El reciente Aberri Eguna mostró hasta qué punto la sociedad vasca de hoy se acerca mucho a aquel estadio que describía Mario Onaindia. Soy consciente de que esa celebración patriótica encierra sentimientos y aspiraciones respetables, pero su impacto social y político se disuelve en una sociedad ajena a esas ensoñaciones.

El desiderátum posnacionalista que presagiaba Mario se ha visto confirmado, además, por un contexto económico y geopolítico del que no podemos pretender escapar a riesgo de estrellarnos y arruinarnos. Por eso, el postnacionalismo hoy alude a las naturales controversias que nos plantea la realidad en el marco de nuestro autogobierno: las políticas fiscales y su armonización en los tres territorios, la soberanía estratégica y la defensa de nuestras empresas motoras, la garantía energética, nuestro sistema de innovación e investigación, nuestra influencia en Europa, nuestras relaciones regionales… y todas las políticas sectoriales -que son todas- de nuestros departamentos de gestión: desde la vivienda a la sanidad, desde el cuidado de nuestros mayores a la educación, desde la seguridad policial a las políticas de inserción social y laboral de nuestros inmigrantes.

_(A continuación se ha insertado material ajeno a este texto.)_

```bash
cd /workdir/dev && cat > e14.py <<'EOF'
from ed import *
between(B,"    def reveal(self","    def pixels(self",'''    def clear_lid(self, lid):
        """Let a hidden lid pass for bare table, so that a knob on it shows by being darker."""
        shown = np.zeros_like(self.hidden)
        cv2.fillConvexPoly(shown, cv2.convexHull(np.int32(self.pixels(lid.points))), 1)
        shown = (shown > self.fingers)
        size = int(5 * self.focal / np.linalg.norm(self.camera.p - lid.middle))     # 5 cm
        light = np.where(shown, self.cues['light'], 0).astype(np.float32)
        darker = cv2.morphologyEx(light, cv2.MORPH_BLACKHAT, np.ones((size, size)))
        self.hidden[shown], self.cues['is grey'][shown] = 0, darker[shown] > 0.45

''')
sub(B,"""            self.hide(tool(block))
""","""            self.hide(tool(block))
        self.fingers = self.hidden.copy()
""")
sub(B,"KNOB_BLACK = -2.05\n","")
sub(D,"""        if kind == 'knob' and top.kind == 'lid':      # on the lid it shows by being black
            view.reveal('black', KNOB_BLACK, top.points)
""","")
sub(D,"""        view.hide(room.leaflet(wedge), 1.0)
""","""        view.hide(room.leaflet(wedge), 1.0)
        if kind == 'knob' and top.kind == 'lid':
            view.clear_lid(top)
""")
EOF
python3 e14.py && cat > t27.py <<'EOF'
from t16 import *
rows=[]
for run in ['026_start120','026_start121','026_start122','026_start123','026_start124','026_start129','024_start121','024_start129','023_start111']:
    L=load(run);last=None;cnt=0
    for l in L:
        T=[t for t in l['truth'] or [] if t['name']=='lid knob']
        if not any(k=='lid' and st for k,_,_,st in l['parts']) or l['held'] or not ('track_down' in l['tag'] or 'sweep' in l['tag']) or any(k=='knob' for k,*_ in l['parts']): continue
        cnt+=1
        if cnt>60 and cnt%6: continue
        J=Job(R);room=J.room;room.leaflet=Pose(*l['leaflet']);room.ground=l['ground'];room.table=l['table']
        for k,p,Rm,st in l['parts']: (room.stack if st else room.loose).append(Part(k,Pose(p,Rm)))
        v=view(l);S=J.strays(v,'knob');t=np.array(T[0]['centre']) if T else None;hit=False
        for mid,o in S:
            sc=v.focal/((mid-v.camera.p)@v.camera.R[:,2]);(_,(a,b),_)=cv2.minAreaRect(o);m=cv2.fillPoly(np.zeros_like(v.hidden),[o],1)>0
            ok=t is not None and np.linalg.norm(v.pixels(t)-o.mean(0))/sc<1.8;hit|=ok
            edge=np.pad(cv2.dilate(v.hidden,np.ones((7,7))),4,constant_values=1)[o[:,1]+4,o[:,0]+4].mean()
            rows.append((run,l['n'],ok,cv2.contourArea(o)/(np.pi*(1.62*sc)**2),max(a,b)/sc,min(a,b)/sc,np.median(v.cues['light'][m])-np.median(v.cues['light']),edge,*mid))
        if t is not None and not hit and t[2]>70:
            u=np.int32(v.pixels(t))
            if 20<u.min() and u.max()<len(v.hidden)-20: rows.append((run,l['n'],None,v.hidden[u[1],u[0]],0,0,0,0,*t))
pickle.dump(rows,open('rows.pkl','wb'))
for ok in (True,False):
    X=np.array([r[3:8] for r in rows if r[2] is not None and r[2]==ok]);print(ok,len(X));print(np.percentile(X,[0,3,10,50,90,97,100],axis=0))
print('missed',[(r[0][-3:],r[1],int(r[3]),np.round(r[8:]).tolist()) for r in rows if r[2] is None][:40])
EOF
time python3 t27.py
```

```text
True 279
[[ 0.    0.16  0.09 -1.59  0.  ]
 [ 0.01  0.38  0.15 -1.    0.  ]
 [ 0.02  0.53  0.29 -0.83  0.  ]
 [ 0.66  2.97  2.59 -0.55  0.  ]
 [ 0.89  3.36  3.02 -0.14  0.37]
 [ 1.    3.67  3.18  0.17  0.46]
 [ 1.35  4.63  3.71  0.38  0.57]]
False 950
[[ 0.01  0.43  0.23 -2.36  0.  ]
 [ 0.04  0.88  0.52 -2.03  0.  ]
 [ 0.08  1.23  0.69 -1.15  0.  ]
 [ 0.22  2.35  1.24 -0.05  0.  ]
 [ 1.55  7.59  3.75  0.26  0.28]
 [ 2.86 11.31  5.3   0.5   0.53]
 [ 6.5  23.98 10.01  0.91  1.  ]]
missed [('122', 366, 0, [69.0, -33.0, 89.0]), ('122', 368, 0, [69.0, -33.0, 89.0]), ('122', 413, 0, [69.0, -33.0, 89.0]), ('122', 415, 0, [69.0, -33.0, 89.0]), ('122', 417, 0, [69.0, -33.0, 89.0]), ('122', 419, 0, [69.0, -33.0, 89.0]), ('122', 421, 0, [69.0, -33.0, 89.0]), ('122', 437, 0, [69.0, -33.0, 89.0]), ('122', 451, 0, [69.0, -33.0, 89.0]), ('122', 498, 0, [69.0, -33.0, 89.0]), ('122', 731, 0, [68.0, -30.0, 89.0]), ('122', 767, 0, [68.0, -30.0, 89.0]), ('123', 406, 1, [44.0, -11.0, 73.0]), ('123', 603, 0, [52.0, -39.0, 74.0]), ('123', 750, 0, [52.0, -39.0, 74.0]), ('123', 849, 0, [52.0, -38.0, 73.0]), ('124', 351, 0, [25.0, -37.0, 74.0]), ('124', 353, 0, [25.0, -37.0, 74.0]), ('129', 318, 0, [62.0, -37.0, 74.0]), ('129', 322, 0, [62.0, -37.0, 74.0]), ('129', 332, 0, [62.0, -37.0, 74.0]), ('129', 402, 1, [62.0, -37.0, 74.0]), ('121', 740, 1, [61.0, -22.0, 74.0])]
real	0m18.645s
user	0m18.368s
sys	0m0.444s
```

Hace unos días, una periodista me preguntaba si la Euskadi que soñábamos hace 45 años, en aquel País Vasco de 1980 que estrenaba Parlamento, se parecía o no a la Euskadi de hoy. Abiertamente le dije que para mí la Euskadi soñada entonces se parecía mucho a la Euskadi de hoy: un país en paz, que superó la tragedia del terrorismo, autogobernado, con el máximo poder autonómico de los Estados federales, dentro de un Estado europeo. Un país que superó una enorme crisis industrial y que se proyecta al futuro con un tejido económico moderno y competitivo. Un país en el que la calidad laboral es alta y el sistema de prestaciones públicas proporciona un alto nivel de bienestar y equidad. Un país en el que la convivencia y la tolerancia mutuas han superado décadas de fracturas sociales y políticas y que comparte, con bastante naturalidad, las diferencias identitarias y se concilia internamente en el punto de encuentro de su autogobierno.

Admito que los sueños de otros podían ser otros. De hecho, lo eran. Pero hoy ya no toca soñar sino hacer y enfrentar un mundo hostil en el que la democracia, Europa y el bienestar exigen lo mejor de todos nosotros.